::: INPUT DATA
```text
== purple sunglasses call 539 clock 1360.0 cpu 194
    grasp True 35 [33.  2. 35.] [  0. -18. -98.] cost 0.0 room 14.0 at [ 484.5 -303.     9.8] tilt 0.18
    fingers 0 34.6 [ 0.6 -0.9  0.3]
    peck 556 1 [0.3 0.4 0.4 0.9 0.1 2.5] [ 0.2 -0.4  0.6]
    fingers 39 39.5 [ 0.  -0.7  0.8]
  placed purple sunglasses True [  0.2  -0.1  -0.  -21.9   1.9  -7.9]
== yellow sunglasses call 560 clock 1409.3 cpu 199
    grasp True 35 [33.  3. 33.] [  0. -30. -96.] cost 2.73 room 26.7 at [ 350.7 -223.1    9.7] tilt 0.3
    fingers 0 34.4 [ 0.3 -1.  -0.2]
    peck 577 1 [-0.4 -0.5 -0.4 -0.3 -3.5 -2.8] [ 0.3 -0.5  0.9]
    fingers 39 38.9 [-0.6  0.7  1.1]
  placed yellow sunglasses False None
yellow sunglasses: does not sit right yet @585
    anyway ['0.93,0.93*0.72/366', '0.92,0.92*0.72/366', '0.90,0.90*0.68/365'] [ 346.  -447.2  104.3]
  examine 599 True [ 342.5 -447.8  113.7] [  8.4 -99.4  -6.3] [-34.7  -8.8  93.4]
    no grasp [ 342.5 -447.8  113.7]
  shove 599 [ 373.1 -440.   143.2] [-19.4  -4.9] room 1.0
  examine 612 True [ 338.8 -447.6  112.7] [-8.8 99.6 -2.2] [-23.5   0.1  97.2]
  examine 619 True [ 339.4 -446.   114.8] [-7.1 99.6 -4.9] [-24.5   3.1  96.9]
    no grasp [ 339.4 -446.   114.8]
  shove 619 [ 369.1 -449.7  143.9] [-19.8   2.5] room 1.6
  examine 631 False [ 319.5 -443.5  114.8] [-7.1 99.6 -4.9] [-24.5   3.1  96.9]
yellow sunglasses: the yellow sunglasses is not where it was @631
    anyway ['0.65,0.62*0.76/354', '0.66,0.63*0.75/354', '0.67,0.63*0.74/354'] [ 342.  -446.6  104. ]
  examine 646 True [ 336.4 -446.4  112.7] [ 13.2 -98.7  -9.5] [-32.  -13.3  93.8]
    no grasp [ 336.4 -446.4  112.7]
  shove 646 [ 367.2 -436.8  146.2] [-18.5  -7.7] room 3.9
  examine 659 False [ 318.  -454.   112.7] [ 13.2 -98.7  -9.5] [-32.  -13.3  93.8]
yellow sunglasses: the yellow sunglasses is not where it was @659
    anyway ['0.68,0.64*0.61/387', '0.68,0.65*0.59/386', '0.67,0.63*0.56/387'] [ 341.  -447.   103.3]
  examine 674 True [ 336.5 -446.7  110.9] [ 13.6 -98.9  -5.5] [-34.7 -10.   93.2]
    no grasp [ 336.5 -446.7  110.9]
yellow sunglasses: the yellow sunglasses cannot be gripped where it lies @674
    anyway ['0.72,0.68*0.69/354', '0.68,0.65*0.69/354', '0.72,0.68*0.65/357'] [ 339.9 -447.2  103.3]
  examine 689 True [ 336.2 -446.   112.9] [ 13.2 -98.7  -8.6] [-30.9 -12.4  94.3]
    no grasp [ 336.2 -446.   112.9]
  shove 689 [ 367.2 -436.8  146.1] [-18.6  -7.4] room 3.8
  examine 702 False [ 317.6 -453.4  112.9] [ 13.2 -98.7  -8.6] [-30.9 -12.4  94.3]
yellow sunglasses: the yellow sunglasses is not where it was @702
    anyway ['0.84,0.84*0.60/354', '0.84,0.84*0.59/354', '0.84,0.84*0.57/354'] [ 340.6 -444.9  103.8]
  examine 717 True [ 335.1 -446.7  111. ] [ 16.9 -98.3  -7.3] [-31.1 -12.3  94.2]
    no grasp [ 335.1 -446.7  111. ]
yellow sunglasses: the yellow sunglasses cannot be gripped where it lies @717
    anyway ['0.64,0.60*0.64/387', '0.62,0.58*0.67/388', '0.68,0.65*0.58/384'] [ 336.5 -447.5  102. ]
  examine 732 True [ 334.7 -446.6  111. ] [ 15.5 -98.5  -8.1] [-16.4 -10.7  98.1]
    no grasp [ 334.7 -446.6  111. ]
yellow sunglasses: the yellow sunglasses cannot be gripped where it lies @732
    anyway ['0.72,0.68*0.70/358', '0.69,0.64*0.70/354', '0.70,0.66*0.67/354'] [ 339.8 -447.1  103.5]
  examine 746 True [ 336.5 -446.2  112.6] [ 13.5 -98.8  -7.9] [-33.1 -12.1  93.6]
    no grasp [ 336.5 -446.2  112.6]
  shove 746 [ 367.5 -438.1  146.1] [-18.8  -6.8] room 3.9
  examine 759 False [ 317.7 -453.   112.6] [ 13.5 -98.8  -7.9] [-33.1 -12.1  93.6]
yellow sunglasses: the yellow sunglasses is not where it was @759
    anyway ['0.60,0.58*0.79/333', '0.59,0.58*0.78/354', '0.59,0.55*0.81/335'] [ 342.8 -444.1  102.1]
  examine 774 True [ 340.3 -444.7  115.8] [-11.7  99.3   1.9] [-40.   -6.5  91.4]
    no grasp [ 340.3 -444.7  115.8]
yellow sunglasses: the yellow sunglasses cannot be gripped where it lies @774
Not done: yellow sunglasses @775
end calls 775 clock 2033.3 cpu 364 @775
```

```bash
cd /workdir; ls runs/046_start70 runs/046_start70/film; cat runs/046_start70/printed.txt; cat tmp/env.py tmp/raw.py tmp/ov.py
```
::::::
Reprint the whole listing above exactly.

```text
== purple sunglasses call 539 clock 1360.0 cpu 194
    grasp True 35 [33.  2. 35.] [  0. -18. -98.] cost 0.0 room 14.0 at [ 484.5 -303.     9.8] tilt 0.18
    fingers 0 34.6 [ 0.6 -0.9  0.3]
    peck 556 1 [0.3 0.4 0.4 0.9 0.1 2.5] [ 0.2 -0.4  0.6]
    fingers 39 39.5 [ 0.  -0.7  0.8]
  placed purple sunglasses True [  0.2  -0.1  -0.  -21.9   1.9  -7.9]
== yellow sunglasses call 560 clock 1409.3 cpu 199
    grasp True 35 [33.  3. 33.] [  0. -30. -96.] cost 2.73 room 26.7 at [ 350.7 -223.1    9.7] tilt 0.3
    fingers 0 34.4 [ 0.3 -1.  -0.2]
    peck 577 1 [-0.4 -0.5 -0.4 -0.3 -3.5 -2.8] [ 0.3 -0.5  0.9]
    fingers 39 38.9 [-0.6  0.7  1.1]
  placed yellow sunglasses False None
yellow sunglasses: does not sit right yet @585
    anyway ['0.93,0.93*0.72/366', '0.92,0.92*0.72/366', '0.90,0.90*0.68/365'] [ 346.  -447.2  104.3]
  examine 599 True [ 342.5 -447.8  113.7] [  8.4 -99.4  -6.3] [-34.7  -8.8  93.4]
    no grasp [ 342.5 -447.8  113.7]
  shove 599 [ 373.1 -440.   143.2] [-19.4  -4.9] room 1.0
  examine 612 True [ 338.8 -447.6  112.7] [-8.8 99.6 -2.2] [-23.5   0.1  97.2]
  examine 619 True [ 339.4 -446.   114.8] [-7.1 99.6 -4.9] [-24.5   3.1  96.9]
    no grasp [ 339.4 -446.   114.8]
  shove 619 [ 369.1 -449.7  143.9] [-19.8   2.5] room 1.6
  examine 631 False [ 319.5 -443.5  114.8] [-7.1 99.6 -4.9] [-24.5   3.1  96.9]
yellow sunglasses: the yellow sunglasses is not where it was @631
    anyway ['0.65,0.62*0.76/354', '0.66,0.63*0.75/354', '0.67,0.63*0.74/354'] [ 342.  -446.6  104. ]
  examine 646 True [ 336.4 -446.4  112.7] [ 13.2 -98.7  -9.5] [-32.  -13.3  93.8]
    no grasp [ 336.4 -446.4  112.7]
  shove 646 [ 367.2 -436.8  146.2] [-18.5  -7.7] room 3.9
  examine 659 False [ 318.  -454.   112.7] [ 13.2 -98.7  -9.5] [-32.  -13.3  93.8]
yellow sunglasses: the yellow sunglasses is not where it was @659
    anyway ['0.68,0.64*0.61/387', '0.68,0.65*0.59/386', '0.67,0.63*0.56/387'] [ 341.  -447.   103.3]
  examine 674 True [ 336.5 -446.7  110.9] [ 13.6 -98.9  -5.5] [-34.7 -10.   93.2]
    no grasp [ 336.5 -446.7  110.9]
yellow sunglasses: the yellow sunglasses cannot be gripped where it lies @674
    anyway ['0.72,0.68*0.69/354', '0.68,0.65*0.69/354', '0.72,0.68*0.65/357'] [ 339.9 -447.2  103.3]
  examine 689 True [ 336.2 -446.   112.9] [ 13.2 -98.7  -8.6] [-30.9 -12.4  94.3]
    no grasp [ 336.2 -446.   112.9]
  shove 689 [ 367.2 -436.8  146.1] [-18.6  -7.4] room 3.8
  examine 702 False [ 317.6 -453.4  112.9] [ 13.2 -98.7  -8.6] [-30.9 -12.4  94.3]
yellow sunglasses: the yellow sunglasses is not where it was @702
    anyway ['0.84,0.84*0.60/354', '0.84,0.84*0.59/354', '0.84,0.84*0.57/354'] [ 340.6 -444.9  103.8]
  examine 717 True [ 335.1 -446.7  111. ] [ 16.9 -98.3  -7.3] [-31.1 -12.3  94.2]
    no grasp [ 335.1 -446.7  111. ]
yellow sunglasses: the yellow sunglasses cannot be gripped where it lies @717
    anyway ['0.64,0.60*0.64/387', '0.62,0.58*0.67/388', '0.68,0.65*0.58/384'] [ 336.5 -447.5  102. ]
  examine 732 True [ 334.7 -446.6  111. ] [ 15.5 -98.5  -8.1] [-16.4 -10.7  98.1]
    no grasp [ 334.7 -446.6  111. ]
yellow sunglasses: the yellow sunglasses cannot be gripped where it lies @732
    anyway ['0.72,0.68*0.70/358', '0.69,0.64*0.70/354', '0.70,0.66*0.67/354'] [ 339.8 -447.1  103.5]
  examine 746 True [ 336.5 -446.2  112.6] [ 13.5 -98.8  -7.9] [-33.1 -12.1  93.6]
    no grasp [ 336.5 -446.2  112.6]
  shove 746 [ 367.5 -438.1  146.1] [-18.8  -6.8] room 3.9
  examine 759 False [ 317.7 -453.   112.6] [ 13.5 -98.8  -7.9] [-33.1 -12.1  93.6]
yellow sunglasses: the yellow sunglasses is not where it was @759
    anyway ['0.60,0.58*0.79/333', '0.59,0.58*0.78/354', '0.59,0.55*0.81/335'] [ 342.8 -444.1  102.1]
  examine 774 True [ 340.3 -444.7  115.8] [-11.7  99.3   1.9] [-40.   -6.5  91.4]
    no grasp [ 340.3 -444.7  115.8]
yellow sunglasses: the yellow sunglasses cannot be gripped where it lies @774
Not done: yellow sunglasses @775
end calls 775 clock 2033.3 cpu 364 @775
```

```bash
cd /workdir; ls runs/046_start70 runs/046_start70/film; cat runs/046_start70/printed.txt; cat tmp/env.py tmp/raw.py tmp/ov.py
```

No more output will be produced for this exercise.